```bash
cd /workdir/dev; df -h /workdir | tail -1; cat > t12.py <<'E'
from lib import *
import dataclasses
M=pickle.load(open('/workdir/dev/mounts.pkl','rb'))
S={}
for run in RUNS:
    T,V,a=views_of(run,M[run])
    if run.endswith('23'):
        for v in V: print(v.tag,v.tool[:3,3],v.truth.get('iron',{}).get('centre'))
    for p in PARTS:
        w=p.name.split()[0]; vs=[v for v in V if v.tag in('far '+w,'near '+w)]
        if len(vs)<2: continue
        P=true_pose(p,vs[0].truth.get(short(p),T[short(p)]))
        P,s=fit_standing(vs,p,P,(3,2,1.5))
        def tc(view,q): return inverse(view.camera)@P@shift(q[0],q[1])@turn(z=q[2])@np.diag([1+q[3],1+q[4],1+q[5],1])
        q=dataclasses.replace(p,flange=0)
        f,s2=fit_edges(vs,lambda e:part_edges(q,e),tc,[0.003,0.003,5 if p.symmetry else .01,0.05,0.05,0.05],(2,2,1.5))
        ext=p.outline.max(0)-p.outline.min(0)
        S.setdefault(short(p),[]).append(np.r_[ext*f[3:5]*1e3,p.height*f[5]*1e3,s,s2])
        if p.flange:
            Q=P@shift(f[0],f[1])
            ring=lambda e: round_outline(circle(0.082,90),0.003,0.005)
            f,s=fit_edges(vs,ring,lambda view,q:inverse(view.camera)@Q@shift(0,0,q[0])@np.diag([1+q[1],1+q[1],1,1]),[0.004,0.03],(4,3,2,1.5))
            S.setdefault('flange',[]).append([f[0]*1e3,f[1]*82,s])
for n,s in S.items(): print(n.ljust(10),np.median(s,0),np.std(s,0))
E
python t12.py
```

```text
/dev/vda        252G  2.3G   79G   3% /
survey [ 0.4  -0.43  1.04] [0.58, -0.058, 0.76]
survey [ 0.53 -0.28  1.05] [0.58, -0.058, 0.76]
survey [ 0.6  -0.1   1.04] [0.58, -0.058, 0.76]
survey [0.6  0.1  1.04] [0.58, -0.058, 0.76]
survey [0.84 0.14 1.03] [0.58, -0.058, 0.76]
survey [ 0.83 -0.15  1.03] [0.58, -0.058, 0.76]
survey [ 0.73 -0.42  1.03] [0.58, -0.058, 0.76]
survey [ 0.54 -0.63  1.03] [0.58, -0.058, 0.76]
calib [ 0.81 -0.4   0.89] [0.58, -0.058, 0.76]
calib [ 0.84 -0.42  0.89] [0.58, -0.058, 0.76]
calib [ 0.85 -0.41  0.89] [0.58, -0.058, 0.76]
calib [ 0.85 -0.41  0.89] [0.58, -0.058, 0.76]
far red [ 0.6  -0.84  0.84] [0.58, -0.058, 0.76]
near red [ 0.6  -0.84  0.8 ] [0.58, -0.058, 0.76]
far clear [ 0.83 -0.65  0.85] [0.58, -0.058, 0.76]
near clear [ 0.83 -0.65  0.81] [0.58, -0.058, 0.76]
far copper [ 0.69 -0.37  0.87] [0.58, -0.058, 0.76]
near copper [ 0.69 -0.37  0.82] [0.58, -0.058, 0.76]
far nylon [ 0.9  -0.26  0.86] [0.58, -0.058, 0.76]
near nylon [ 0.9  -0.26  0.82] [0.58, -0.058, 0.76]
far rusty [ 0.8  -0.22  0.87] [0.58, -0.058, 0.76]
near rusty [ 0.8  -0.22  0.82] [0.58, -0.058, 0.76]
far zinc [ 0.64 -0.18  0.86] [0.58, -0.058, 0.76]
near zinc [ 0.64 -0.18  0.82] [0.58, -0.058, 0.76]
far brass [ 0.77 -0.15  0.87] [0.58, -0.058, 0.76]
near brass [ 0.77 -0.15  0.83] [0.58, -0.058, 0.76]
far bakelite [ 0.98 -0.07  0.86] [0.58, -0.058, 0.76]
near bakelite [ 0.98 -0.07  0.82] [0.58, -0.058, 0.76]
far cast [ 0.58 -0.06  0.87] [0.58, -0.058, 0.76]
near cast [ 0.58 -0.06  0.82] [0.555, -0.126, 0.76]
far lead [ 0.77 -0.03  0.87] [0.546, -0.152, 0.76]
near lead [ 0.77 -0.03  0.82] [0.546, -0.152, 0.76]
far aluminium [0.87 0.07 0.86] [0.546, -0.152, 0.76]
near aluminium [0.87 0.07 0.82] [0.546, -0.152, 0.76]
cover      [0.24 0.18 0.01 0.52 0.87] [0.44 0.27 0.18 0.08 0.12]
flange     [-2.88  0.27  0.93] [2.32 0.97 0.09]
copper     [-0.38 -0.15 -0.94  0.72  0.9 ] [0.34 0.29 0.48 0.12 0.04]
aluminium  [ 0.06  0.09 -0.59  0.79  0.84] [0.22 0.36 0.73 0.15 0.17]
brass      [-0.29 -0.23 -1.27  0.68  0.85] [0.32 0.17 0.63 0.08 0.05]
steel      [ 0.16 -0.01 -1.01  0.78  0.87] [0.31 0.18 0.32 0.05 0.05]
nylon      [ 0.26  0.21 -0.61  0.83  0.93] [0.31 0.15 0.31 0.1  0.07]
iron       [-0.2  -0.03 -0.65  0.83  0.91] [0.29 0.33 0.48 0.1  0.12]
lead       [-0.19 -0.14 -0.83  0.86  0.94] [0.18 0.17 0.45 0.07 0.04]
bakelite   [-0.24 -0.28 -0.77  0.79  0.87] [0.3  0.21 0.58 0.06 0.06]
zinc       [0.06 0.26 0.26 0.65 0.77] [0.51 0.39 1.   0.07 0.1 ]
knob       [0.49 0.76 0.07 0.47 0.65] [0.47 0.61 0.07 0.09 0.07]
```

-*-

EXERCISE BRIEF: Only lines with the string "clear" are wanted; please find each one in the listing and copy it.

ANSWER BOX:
far clear [ 0.83 -0.65  0.85] [0.58, -0.058, 0.76]
near clear [ 0.83 -0.65  0.81] [0.58, -0.058, 0.76]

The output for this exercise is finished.